Вдруг замолк говор, и все прислушались.
— Гражданин в кролике, это ведь к вам касается, — сказал кондуктор.
Пассажиры, читавшие газеты, перестали читать и стали смотреть на меня.
— А еще в шапке, — сказал вдруг гражданин в синей кепке, сидевший на месте „матери и ребенка".
Остальные молчали и смотрели на меня.
— Простите! — закричал я и сунул кондуктору смятый рубль.
В это время троллейбус резко затормозил, и пассажиры попадали друг на друга, дверь раскрылась, и в троллейбус вошел человек и внимательно посмотрел на меня. Не успела закрыться дверь, я выскочил на тротуар, кондуктор делал мне знаки, показывая мой рубль и билет, машина двинулась и мягко покатила, увозя того человека. Сквозь стекло я видел, он прошел вперед, не оглядываясь, и сел. Сердце колотилось, будто за пазуху залетел голубь.
Машины, шедшей за троллейбусом, уже не было, она исчезла.
Я свернул в темный и пустой Борисоглебский переулок. В церкви Бориса и Глеба шла служба. Стоял неподвижный туман, подкрашенный желтым фонарем, и сквозь деревья с голыми ветвями голубел на крышах снег. Розовые колонны барского особняка были похожи на старую выцветшую олеографию.
Из облупленного флигелька появилась старорежимная старушонка с лиловым шпицем, и он залаял на меня хрипло, по-современному.
В мутном свете переулочных фонарей все притихло, прижалось к воротам, принимая расплывчатые, таинственные очертания.

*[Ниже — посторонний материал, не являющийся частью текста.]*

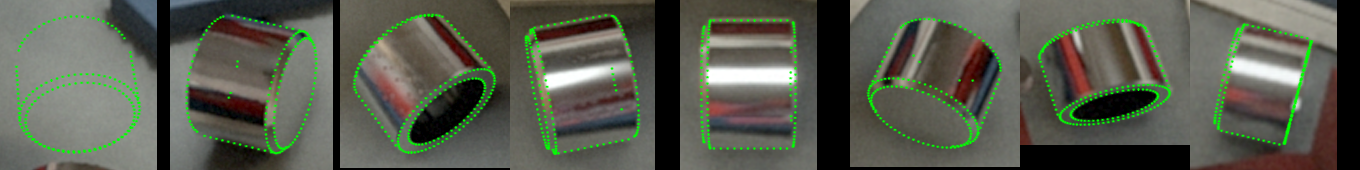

Ах, какая снежная глухомань! И с какой разрывной силой чувствуешь безвременье, чувствуешь жизнь, которая будет тут без тебя, — тот же каменный переулок, служба в церкви, метель, пепельные окна домов, только все без тебя.
Начиналась метель, и переулок стал выть, как труба. И сквозь белую и призрачную переулочную пелену, шатаясь, весь облепленный снегом, шел человек и орал: „И тот, кто с песней по жизни шагает…"
Он падал на колени, пригоршнями жевал снег, подымался и, кружась на месте, идя зигзагами, а иногда и задом наперед, выкрикивал: „И тот, кто с песней по жизни шагает, тот никогда и нигде не пропадет…"
Когда я поравнялся с ним, он взглянул мне прямо в лицо и, дыша жарко, сивушно, убежденно проговорил:
— Не пропадет. — И попытался ухватиться за меня.
Ветер хлопнул дверью телефонной будки, и вдруг странно и дико, страшно автомат зазвонил сам по себе и звонил долго, рыдая, захлебываясь, словно звал на помощь, звал снять трубку, послушать чей-то крик, предостережение, а может, шепот.
Странно, дико было думать, что в этой же жизни были зеленые тихие улицы, сад с розами и жасмином.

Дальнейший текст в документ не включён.